C57BL/6-Egln1^tm1.1Fsl/J

Stock number: 023886
Research areas: Developmental Biology Research, Hematological Research, Research Tools

Description

These P294R knockin mice develop erythrocytosis and are useful in studies of erythropoiesis, the Prolyl Hydroxylase Domain protein/Hypoxia Inducible Factor pathway and physiological adaptation to hypoxic conditions.

Detailed description

The Egln1 gene encodes an oxygen sensing enzyme that regulates the activity of hypoxia inducible transcription factors (or HIF proteins) in normoxic and hypoxic conditions, enabling aerobic organisms to adapt to hypoxia. A nucleotide substitution mutation in the human gene, P317R, causes reduced enzymatic activity and has been linked to erythrocytosis. The mouse P294R mutation corresponds to the human P317R. Mice that are heterozygous for the P294R nucleotide substitution mutation are viable and fertile, but develop erythrocytosis. The mutation was confirmed by PCR analysis. Heterozygous mice develop erythrocytosis with increased spleen mass, increased red cell mass (increased hematocrit, hemoglobin, and red blood cell counts) but normal white blood cell and platelets numbers, and inappropriately normal serum levels of erythropoietin. Homozygotes are not viable.

Development

The C57BL/6 bacterial artificial chromosome (BAC) clone RP23-356I16 containing was modified by a minitargeting vector to insert the P249R nucleotide substitution. DNA from the modified BAC clone was used as the source for a targeting vector that also contained a loxP site flanked NEO cassette. This targeting vector was used to insert the P294R knockin mutation into exon 2. The construct was electroporated into C57BL/6 derived embryonic stem (ES) cells (Caliper Life Sciences). Correctly targeted ES cells were injected into C57BL/6 blastocysts. The resulting male chimeric animals were bred to C57BL/6 mice. The mice were then bred to C57BL/6-Gt(ROSA)26Sor^{tm16(Cre)Arte} mice to remove the selection cassette. Additional crossing with C57BL/6 mice was completed to breed out the Gt(ROSA)26Sor^{tm16(Cre)Arte} allele.

Upon arrival at The Jackson Laboratory, the mice were crossed to C57BL/6J (Stock No. 000664) at least once to establish the colony.

Allele

Symbol: Egln1^tm1.1Fsl
Name: targeted mutation 1.1, Frank Lee
MGI accession ID: MGI:5521374
Generation method: Targeted
Synonyms: Phd2^P294R
Marker symbol: Egln1
Marker name: egl-9 family hypoxia-inducible factor 1
Marker synonyms: C1orf12; ECYT3; HALAH; Hif-p4h-2; HIFPH2; HIF-PH2; HPH2; HPH-2; ORF13; PHD2; PHD-2; SM20; SM-20; ZMYND6
Chromosome: 8
Strain of origin: C57BL/6
Molecular note: The C57BL/6 bacterial artificial chromosome (BAC) clone RP23-356I16 containing genomic DNA from exons 2-4 of the Egln1 gene was modified to insert a P249R nucleotide substitution in exon 2 using a minitargeting vector.

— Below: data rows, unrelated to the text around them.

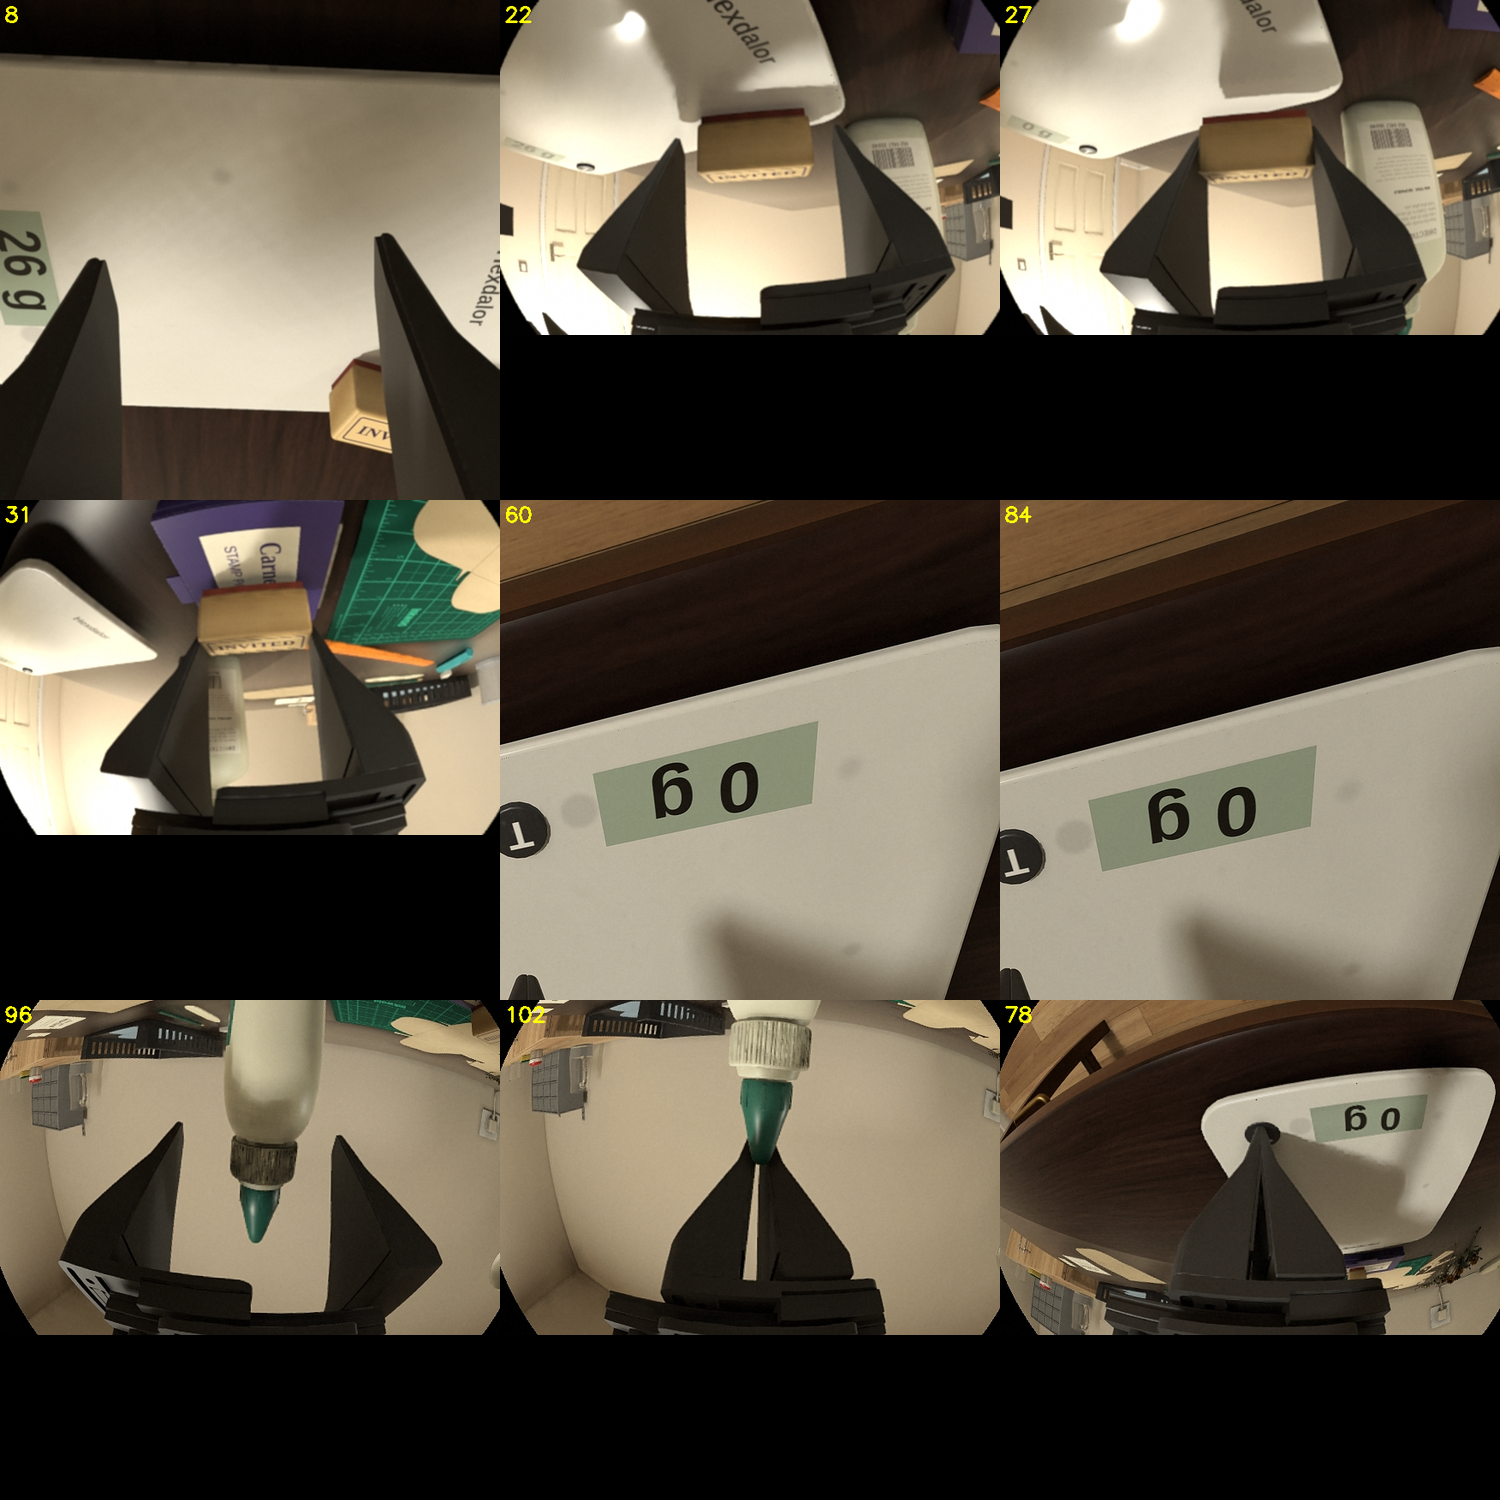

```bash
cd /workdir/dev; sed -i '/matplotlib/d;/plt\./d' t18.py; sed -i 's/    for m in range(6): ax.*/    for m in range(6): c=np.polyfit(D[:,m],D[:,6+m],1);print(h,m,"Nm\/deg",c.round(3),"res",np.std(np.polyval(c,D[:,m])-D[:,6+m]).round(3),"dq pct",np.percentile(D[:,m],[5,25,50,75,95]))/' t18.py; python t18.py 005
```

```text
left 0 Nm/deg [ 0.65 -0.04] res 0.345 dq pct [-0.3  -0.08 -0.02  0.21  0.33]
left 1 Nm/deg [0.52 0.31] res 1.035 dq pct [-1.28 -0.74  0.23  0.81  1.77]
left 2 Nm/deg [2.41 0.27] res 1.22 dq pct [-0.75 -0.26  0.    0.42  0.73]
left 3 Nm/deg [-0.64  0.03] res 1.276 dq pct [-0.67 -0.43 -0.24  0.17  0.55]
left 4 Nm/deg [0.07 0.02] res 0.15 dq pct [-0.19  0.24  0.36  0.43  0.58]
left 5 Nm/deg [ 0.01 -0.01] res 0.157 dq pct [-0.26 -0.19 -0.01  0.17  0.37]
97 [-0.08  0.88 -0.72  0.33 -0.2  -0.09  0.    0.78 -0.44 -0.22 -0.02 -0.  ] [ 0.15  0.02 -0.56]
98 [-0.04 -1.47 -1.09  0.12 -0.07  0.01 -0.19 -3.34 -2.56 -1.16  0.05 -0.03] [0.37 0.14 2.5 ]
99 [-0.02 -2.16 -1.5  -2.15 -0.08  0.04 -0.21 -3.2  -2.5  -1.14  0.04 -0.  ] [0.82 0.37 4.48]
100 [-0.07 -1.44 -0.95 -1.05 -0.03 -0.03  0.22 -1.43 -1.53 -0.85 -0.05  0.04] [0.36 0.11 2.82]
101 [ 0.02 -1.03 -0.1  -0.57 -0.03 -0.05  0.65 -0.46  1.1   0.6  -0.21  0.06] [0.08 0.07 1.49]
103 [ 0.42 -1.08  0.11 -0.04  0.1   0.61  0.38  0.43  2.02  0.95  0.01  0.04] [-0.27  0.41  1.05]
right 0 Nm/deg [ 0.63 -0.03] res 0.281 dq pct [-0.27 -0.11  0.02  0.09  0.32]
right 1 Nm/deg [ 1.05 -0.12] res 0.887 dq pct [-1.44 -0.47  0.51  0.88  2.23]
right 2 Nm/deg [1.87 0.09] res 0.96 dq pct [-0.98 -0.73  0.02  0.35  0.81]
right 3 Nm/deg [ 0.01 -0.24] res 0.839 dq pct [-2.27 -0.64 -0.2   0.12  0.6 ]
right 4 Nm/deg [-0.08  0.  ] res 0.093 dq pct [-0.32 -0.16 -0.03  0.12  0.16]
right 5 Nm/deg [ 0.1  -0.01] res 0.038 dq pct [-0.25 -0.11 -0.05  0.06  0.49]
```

The final targeting vector contained a 6.9 kb 5' arm containing exon 2 with the P249R nucleotide substitution, a loxP-flanked neomycin selection cassette and a 4.1 kb 3' arm. The presence of the P249R mutation was confirmed by sequencing. The neomycin resistance cassette was removed by cre-mediated recombination using mice carrying the Gt(ROSA)26Sor^{tm16(cre)Arte} allele.